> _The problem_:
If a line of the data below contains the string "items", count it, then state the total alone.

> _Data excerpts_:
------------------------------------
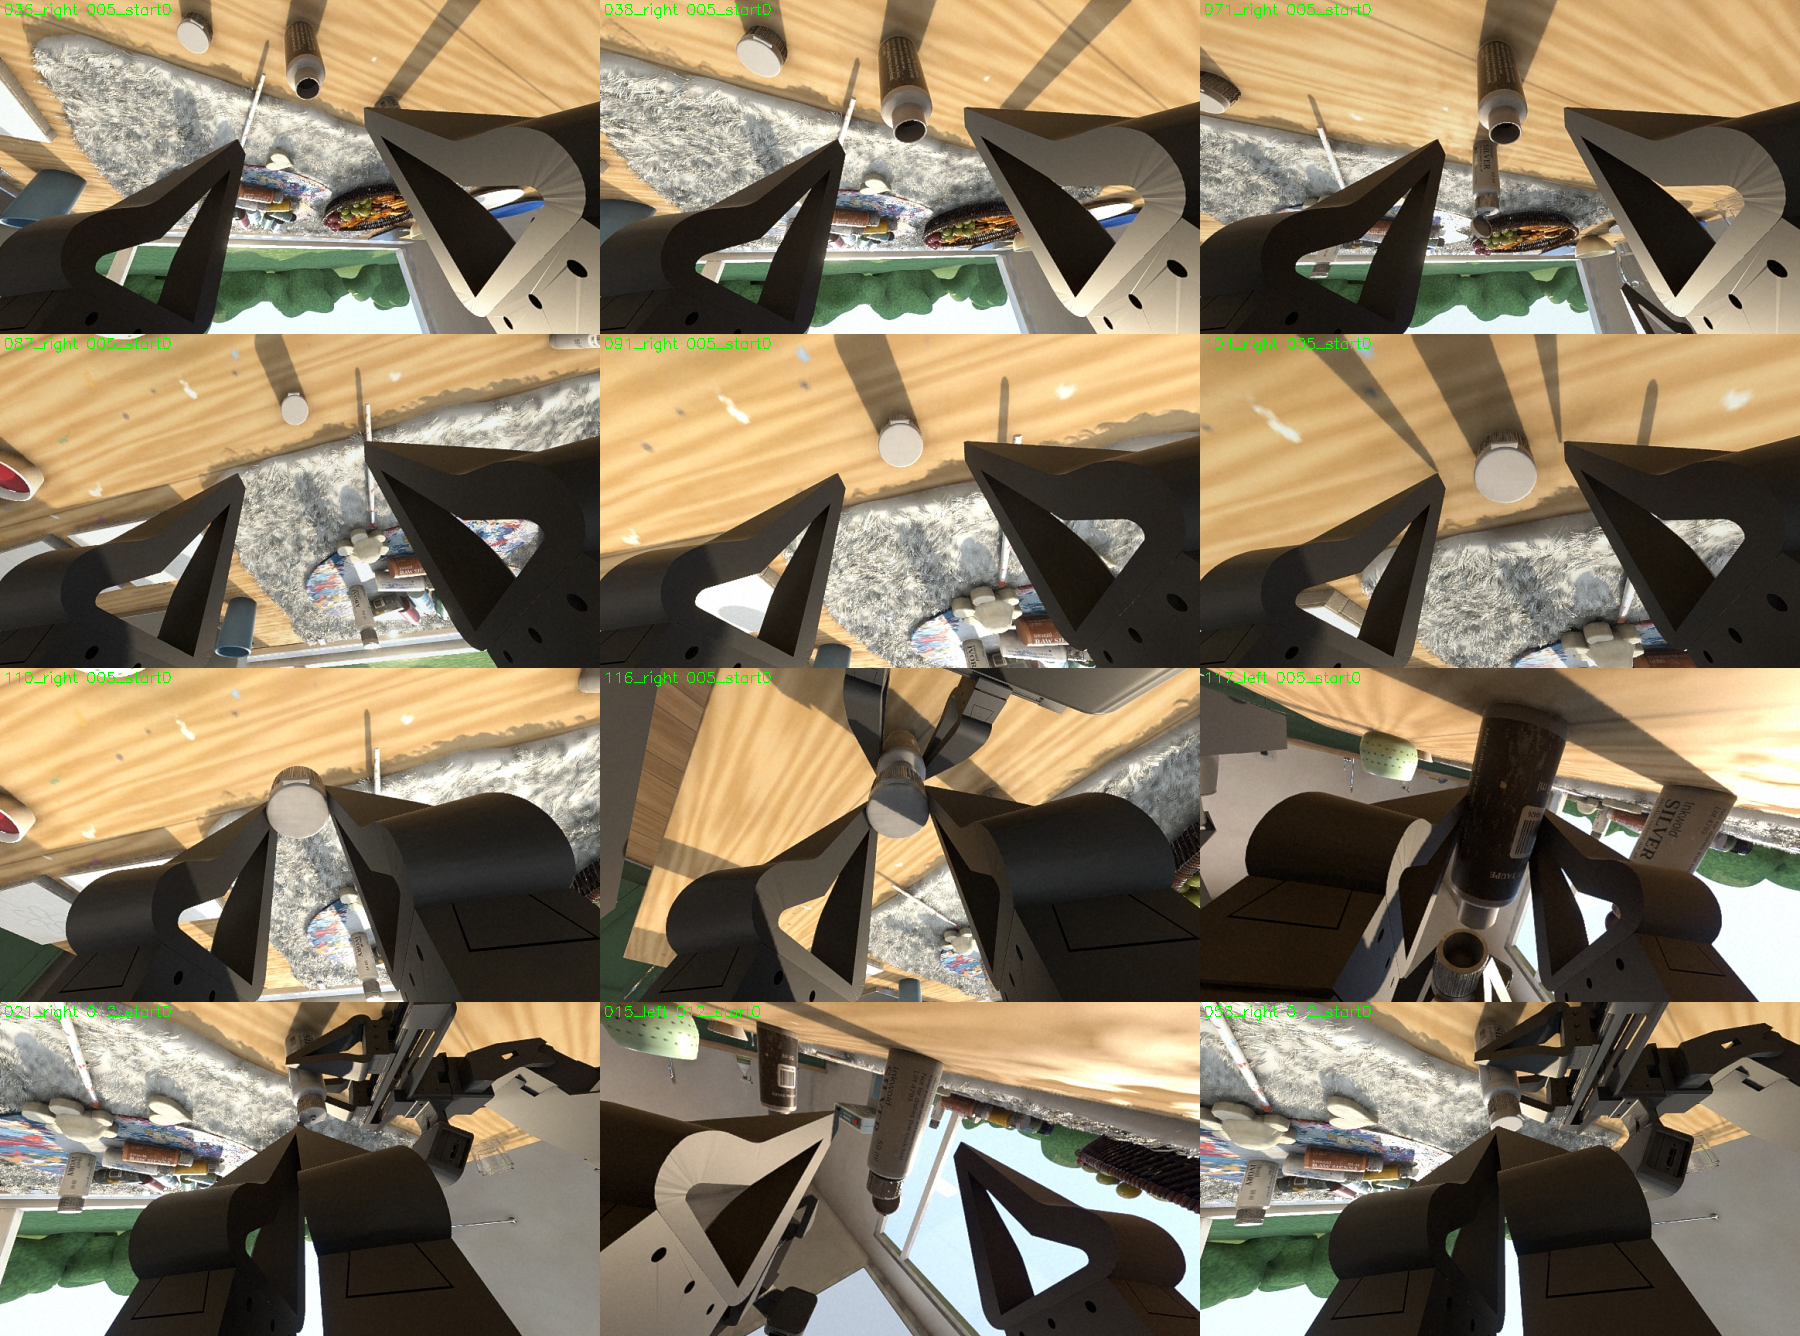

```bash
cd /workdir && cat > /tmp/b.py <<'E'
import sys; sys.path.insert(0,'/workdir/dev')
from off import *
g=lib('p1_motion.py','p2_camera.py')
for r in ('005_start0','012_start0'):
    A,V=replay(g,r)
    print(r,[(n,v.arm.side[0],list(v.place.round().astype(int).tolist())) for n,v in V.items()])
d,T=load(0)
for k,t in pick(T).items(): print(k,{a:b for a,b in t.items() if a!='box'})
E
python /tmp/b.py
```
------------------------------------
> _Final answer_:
2